Iba corriendo sin descanso, en un intento de despistar a los que le perseguían, de huir de ellos. Pero se iba agotando por momentos. Llegó un instante en el que ya no pudo más. Jadeaba enormemente. Se detuvo, y se apoyó en la pared de la casa que tenía más próxima. Expelió fuertemente el aire. Los pitidos se iban acercando por momentos, no tardarían mucho en llegar a su lado. Y entonces todo estaría perdido.

Y entonces fue cuando se fijó en la placa dorada que, con letras grabadas en negro, rezaba:

ALBERTO R. BOUCHON

Fue bastante. Se sintió de repente animado por una súbita alegría, una repentina esperanza.

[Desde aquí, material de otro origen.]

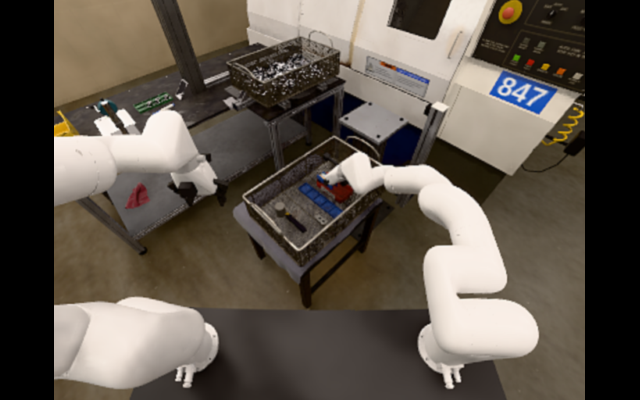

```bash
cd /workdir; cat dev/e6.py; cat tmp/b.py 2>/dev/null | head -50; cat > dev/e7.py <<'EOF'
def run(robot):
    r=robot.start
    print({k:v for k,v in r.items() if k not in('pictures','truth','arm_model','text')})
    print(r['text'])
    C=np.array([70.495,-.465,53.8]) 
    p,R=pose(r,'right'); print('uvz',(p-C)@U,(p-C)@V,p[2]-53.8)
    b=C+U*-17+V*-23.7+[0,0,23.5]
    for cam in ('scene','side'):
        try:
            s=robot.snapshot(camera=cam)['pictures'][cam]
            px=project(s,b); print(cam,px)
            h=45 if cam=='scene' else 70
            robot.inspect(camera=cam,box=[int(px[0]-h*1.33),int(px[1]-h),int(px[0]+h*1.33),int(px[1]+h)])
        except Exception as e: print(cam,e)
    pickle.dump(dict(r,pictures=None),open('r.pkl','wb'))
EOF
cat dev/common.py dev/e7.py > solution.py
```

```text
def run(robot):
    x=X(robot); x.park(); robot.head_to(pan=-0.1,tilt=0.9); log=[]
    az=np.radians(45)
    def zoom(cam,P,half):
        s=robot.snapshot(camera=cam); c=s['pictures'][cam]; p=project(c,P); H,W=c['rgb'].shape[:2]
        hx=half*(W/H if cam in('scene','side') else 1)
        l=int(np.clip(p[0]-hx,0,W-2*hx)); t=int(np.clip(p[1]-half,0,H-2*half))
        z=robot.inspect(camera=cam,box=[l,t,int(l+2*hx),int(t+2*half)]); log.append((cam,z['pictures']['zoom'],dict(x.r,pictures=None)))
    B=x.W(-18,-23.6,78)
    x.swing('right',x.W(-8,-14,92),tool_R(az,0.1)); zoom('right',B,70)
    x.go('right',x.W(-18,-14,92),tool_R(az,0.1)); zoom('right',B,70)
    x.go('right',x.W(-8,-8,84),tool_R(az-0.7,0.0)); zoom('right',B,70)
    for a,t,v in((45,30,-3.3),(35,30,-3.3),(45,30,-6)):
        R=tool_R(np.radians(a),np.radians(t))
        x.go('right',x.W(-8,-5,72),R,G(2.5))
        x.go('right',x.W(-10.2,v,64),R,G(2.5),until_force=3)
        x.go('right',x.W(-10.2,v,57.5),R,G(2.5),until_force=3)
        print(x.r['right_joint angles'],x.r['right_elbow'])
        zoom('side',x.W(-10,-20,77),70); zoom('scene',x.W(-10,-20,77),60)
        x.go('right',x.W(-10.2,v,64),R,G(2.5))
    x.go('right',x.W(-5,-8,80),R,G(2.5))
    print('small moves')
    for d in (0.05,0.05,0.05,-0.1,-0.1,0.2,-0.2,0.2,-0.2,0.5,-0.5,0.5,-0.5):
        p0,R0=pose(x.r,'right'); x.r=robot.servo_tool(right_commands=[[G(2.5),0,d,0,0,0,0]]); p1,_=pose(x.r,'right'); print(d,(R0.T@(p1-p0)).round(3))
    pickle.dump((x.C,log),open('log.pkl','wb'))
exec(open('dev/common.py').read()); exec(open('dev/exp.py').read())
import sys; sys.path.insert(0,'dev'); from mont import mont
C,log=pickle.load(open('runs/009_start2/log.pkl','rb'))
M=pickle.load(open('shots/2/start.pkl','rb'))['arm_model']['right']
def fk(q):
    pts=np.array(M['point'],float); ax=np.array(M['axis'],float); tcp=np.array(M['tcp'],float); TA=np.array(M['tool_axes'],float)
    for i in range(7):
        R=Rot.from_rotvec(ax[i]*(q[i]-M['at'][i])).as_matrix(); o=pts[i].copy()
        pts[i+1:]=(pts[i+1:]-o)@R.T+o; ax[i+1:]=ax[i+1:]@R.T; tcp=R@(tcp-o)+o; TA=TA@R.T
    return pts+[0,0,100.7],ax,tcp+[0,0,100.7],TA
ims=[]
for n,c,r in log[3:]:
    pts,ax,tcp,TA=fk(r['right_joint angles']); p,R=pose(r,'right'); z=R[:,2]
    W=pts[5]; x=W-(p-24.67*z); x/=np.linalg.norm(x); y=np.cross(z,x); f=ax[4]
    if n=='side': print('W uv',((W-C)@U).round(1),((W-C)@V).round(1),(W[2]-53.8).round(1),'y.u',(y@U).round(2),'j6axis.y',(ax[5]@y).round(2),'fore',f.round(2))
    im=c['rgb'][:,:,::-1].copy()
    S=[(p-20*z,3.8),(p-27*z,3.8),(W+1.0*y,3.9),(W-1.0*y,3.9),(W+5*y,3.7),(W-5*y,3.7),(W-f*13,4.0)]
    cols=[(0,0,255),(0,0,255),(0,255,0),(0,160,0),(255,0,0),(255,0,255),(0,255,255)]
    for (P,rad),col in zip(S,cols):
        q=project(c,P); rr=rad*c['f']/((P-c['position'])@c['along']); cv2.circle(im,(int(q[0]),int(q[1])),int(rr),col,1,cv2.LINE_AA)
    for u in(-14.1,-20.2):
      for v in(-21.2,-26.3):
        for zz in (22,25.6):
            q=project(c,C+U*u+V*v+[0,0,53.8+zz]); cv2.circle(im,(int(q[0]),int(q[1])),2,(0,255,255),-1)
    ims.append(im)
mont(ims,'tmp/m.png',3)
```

De un salto traspasó la verja, y se metió en el patio de la mansión. La puerta principal estaba cerrada, de modo que dio la vuelta hasta llegar a la primera ventana baja. La forzó, penetrando en su interior. Se dirigió hacia los sótanos. Allí, ocupando casi todo un paño de la pared, se encontraba un aparato. El retro-tractor.

Le bastaron pocos segundos para prepararlo todo. Movió el interruptor general, graduó las siete esferas, conectó los otros tres, asió las dos barras de acero, miró fijamente la pantalla que tenía ante sus ojos…

Y entonces, como un impacto en su mente, instantáneo, repentino, se le apareció todo en sus ojos. Se vio a sí mismo allí, en aquel mismo lugar, asiendo las dos asas. Se vio retrocediendo en el tiempo y en la persona, con la esperanza de cambiarlo todo, de salvarse. Se vio a sí mismo despertando con un fuerte dolor de cabeza, como si dos personalidades se hubieran refundido en una en su persona, para vivir nuevamente lo que ya había vivido con anterioridad, segundo por segundo. Tuvo conciencia de un destino único, inmutable, eterno, de un círculo sin fin por el que giraría él para siempre, repitiendo una y otra vez los mismos actos, las mismas acciones durante aquellos únicos quince días. Quiso retroceder, reaccionar a tiempo, apartarse de allí, pero ya era demasiado tarde. Un zumbido se extendió por toda la máquina, se comunicó a su persona, llenó la habitación, se esparció por todo el mundo, invadió el universo…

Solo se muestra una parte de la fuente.